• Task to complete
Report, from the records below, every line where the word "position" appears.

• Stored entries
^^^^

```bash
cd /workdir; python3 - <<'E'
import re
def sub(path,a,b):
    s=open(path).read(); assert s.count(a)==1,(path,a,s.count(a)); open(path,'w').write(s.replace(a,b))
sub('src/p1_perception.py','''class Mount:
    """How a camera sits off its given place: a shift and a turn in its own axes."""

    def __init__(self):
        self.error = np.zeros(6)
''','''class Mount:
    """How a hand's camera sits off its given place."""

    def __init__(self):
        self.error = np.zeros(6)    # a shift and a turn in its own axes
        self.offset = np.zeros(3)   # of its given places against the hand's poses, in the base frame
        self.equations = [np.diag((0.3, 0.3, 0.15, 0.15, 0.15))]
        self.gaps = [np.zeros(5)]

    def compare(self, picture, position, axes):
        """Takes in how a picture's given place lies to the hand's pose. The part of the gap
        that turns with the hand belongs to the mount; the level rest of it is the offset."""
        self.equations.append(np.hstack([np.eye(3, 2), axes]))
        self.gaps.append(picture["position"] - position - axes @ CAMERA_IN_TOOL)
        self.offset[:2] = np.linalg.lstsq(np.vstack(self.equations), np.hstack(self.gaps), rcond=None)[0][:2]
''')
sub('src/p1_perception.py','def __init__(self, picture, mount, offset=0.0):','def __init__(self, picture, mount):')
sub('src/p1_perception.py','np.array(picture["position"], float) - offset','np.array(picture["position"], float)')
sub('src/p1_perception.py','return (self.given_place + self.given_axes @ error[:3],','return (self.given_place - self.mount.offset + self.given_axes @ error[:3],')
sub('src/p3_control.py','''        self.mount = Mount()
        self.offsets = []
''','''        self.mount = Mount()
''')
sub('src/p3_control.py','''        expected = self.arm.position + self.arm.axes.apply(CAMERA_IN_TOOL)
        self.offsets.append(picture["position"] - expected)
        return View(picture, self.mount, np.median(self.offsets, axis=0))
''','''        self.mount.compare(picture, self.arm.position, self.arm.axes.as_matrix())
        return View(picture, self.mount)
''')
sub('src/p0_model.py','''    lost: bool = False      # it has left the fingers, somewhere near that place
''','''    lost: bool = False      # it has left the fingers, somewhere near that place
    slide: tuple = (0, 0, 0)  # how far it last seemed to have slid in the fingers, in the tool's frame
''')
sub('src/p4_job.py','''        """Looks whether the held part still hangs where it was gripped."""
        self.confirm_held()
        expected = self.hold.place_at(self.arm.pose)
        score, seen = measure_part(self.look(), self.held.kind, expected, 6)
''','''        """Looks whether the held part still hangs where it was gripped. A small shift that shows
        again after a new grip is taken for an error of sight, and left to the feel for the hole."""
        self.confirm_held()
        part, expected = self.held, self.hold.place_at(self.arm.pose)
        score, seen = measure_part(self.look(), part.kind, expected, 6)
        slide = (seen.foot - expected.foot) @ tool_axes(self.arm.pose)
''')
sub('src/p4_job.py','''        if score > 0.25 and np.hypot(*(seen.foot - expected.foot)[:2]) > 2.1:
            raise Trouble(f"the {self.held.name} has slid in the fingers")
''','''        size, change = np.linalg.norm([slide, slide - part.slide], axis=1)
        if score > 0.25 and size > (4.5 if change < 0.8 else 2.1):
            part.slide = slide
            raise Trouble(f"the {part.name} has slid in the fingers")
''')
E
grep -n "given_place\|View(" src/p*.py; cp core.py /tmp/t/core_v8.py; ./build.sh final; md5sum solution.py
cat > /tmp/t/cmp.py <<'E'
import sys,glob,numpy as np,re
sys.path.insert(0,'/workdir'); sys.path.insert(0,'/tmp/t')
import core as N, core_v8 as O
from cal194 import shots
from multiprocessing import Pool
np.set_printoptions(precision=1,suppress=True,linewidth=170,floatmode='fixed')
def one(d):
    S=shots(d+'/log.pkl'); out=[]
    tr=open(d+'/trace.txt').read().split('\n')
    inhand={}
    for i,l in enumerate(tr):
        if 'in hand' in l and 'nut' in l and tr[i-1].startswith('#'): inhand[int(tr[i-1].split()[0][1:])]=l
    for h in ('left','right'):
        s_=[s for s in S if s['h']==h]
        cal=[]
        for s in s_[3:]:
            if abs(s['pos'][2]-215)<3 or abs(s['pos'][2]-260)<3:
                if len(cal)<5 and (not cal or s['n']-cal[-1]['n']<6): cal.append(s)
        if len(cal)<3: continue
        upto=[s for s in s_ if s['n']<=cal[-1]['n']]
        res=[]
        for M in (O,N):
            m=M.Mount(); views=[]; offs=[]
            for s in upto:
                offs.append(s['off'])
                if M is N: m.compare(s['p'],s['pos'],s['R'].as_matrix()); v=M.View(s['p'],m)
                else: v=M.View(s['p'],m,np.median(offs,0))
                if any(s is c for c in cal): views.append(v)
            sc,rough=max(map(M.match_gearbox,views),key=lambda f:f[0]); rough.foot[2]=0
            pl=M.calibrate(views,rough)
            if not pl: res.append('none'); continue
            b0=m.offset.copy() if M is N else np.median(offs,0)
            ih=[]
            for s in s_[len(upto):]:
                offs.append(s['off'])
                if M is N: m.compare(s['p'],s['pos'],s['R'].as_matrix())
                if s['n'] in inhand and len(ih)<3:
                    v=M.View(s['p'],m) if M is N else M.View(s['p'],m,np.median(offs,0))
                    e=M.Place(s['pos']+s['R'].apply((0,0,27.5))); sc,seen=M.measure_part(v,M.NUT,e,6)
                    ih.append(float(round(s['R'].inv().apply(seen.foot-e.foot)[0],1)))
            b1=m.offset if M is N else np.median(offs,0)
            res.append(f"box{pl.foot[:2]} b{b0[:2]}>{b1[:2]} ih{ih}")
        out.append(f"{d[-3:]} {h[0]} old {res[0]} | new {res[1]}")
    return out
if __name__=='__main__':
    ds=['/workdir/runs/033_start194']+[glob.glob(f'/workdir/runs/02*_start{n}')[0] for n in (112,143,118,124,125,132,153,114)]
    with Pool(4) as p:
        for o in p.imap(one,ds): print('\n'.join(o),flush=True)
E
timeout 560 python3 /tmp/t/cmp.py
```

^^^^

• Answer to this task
    def compare(self, picture, position, axes):
        self.gaps.append(picture["position"] - position - axes @ CAMERA_IN_TOOL)
sub('src/p1_perception.py','np.array(picture["position"], float) - offset','np.array(picture["position"], float)')
sub('src/p3_control.py','''        expected = self.arm.position + self.arm.axes.apply(CAMERA_IN_TOOL)
        self.offsets.append(picture["position"] - expected)
''','''        self.mount.compare(picture, self.arm.position, self.arm.axes.as_matrix())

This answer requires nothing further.